Вполне обоснованное мнение. Думаю, именно так ее многие и видели, потому что к внешнему человеку она была обращена именно этой своей стороной. Я потому и начал рассказ о Санкхье «с конца», чтобы провести вас мимо этой ее части. Очень возможно, что и это было частью тайного учения или подготовки к посвящению. Выдержать бесконечные «инвентаризации» может не каждый.

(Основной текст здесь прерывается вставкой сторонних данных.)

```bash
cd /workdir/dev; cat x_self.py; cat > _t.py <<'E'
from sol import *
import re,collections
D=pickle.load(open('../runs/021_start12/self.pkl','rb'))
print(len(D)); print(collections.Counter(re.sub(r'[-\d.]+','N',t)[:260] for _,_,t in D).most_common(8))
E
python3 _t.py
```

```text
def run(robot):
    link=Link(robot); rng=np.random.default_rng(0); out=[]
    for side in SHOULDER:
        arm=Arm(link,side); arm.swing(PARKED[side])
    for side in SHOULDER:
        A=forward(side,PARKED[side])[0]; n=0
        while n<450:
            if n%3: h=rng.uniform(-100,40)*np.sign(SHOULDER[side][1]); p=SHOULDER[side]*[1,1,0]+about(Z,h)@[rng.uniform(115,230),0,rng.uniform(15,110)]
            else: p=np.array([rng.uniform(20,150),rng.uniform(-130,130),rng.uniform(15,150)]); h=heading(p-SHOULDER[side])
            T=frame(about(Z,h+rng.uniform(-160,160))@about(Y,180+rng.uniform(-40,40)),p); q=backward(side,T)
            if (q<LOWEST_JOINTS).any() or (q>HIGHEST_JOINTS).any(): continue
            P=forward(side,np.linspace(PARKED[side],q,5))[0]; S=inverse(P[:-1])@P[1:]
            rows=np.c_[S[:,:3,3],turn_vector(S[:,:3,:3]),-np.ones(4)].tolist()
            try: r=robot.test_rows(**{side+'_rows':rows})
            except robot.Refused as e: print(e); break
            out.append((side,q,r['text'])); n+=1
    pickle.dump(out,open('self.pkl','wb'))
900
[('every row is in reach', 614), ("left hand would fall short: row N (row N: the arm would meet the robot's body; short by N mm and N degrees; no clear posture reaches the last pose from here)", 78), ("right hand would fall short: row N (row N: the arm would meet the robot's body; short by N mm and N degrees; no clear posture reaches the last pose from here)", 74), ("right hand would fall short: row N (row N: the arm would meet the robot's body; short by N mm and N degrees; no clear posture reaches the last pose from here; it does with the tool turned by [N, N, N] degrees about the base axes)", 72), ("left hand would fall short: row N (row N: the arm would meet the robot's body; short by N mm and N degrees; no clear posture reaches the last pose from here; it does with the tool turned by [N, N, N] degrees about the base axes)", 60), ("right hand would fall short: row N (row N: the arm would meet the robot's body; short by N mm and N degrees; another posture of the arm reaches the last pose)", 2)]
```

Кстати, той же болезнью счетоводства страдал и Буддизм. Поскольку в следующих главах я перейду к нему, есть смысл сказать несколько слов о том, что ранняя Санкхья во времена Упанишад и во времена ее основоположника Капилы была, видимо, проще. Но вот подсчет в ней уже был. И более чем вероятно, что именно Санкхья была тем источником, из которого вырос Буддизм.
Приведу большую выдержку из предисловия Гарбе к «Таттва-каумуди» – тому самому комментарию к «Санкхья-карикам», которые сделал Вачаспати Мишра.
«Склонность Будды к классификации понятий выражается в педантичном счислении, которое в постоянной форме встречается в его проповедях: пятеричная привязанность к земному, святой восьмичленный путь, двенадцатичленное познание, восьмеричное воздержание, четвероякое стремление и т. п.; “добродетели и пороки имеют свое число; есть пять сил и пять органов нравственной жизни, пять преград и семь элементов просвещения известны также еретикам и неверным, но только ученики Будды знают, как эти Пять развиваются в Десять и эти Семь в Четырнадцать”.
С такими же особенностями мы встречаемся в Санкья-системе, получившей свое наименование от счисления принципов и, может быть, также от исключительного пристрастия к переложению отвлеченных понятий в сухие числовые отношения. В Санкья-системе мы находим троякое страдание (то есть исходящее от богов, от других существ и от нас самих), далее – пятеричная склонность, духовное творчество пятидесяти родов, бессилие двадцати восьми родов, девятикратное удовлетворение, восьмеричное совершенство и заблуждение шестидесяти двух родов, распадающееся на восьмеричную темноту, восьмеричное помрачнение, десятеричное великое помрачнение, тьму восемнадцати родов и непрозримую тьму восемнадцати родов.
Я думаю, нельзя объяснить это замечательное совпадение всеобщей склонностью Индусов к схематизированию, скорее же здесь должно видеть непрерывность вполне определенно окрашенной схоластической манеры учения. Если же мы зададимся вопросом, кто же из них передал один другому этот сухой философский метод, Капила Будде или наоборот, то самое дело укажет нам с полною очевидностью на Капилу, основателя счислительной философии» (Гарбе // Лунный свет Санкья-истины, с. 63–64).
Как бы там ни было и каким бы ни было мнение ведущих философов, я не склонен видеть в Санкхье счислительную философию. Думаю, что это всего лишь прием, обеспечивающий узнавание и различение. И как всякий подготовительный прием, как яма и нияма, да и асаны, пожалуй, в Йоге, он был призван лишь обучать начинающего некоторым навыкам, которые потом должны были работать сами, как и полагается навыку. Мы вполне можем однажды вернуться к подробному разбору всех этих «счислительных» понятий Санкхьи, хотя это лучше делать на семинарах, то есть тогда, когда с ними можно поделать упражнения, чтобы не просто запомнить списки, а понять, что же в действительности стоит за каждым понятием.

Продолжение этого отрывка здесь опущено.